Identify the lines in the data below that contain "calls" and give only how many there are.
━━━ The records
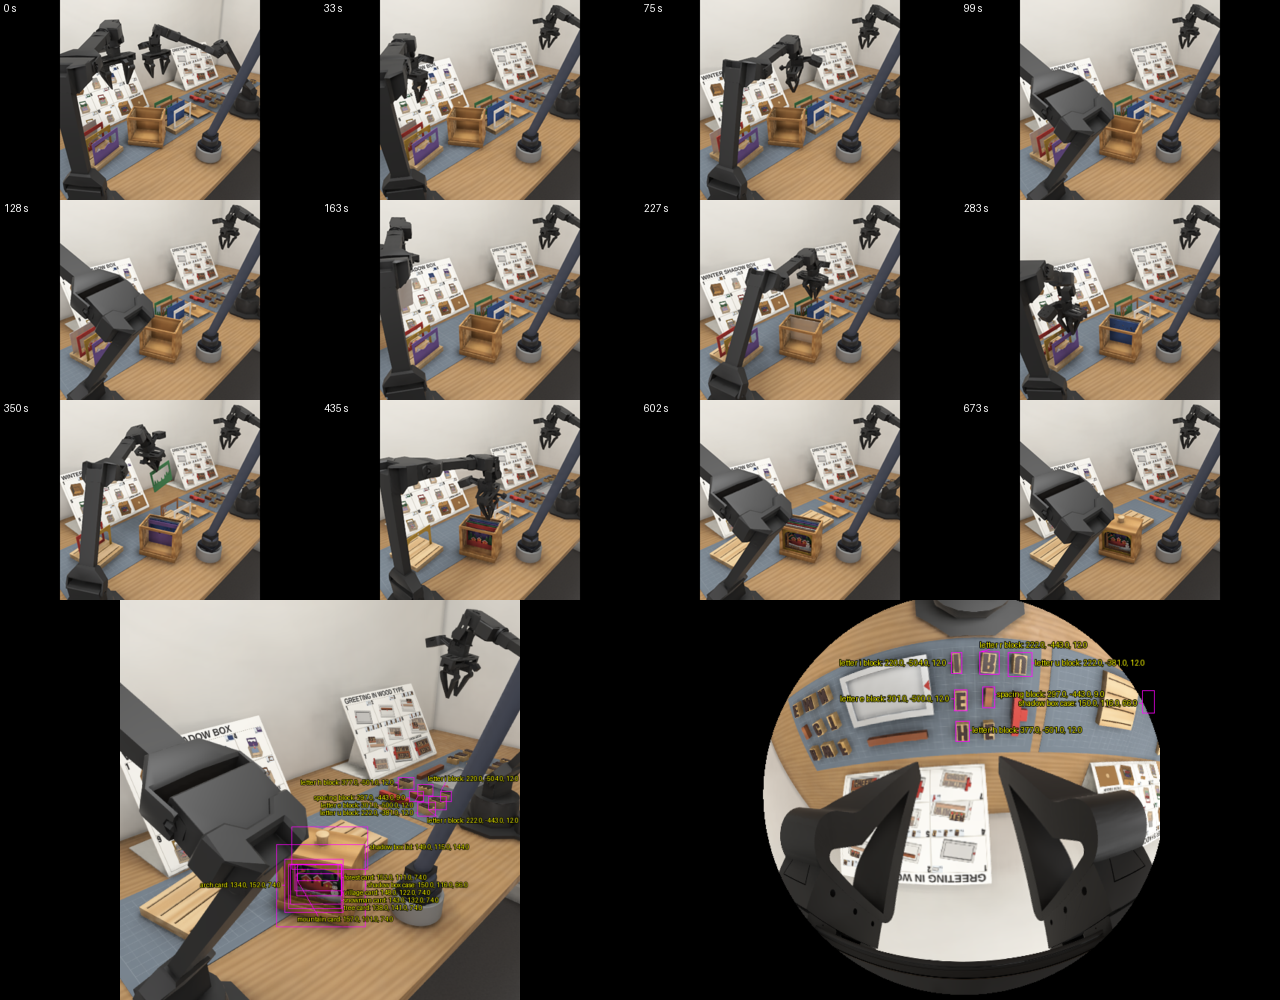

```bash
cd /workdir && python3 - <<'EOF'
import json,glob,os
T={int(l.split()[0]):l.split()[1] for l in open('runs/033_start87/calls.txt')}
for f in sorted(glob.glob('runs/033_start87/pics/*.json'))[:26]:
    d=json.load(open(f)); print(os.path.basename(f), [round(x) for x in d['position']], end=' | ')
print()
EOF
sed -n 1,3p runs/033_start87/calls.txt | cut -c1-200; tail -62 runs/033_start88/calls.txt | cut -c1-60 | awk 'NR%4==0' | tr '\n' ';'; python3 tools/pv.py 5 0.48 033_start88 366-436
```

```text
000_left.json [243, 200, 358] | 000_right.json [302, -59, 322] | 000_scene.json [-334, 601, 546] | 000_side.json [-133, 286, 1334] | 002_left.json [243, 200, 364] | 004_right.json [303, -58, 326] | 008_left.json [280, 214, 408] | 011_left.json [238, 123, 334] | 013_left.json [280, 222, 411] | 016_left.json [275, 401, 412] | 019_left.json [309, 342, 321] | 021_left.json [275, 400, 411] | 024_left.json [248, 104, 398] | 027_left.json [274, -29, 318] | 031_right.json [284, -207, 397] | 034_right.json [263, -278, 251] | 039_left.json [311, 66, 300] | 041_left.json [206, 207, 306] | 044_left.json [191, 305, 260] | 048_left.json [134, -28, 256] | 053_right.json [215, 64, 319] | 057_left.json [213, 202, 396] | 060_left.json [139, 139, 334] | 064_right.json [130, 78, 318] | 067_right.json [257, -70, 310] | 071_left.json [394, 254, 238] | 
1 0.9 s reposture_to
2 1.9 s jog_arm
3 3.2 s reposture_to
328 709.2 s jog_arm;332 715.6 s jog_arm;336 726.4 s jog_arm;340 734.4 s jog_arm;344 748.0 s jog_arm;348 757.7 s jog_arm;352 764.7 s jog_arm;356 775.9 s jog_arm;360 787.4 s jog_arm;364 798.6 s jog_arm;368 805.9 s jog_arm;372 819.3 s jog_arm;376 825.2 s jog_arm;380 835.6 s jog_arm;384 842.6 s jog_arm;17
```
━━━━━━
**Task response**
2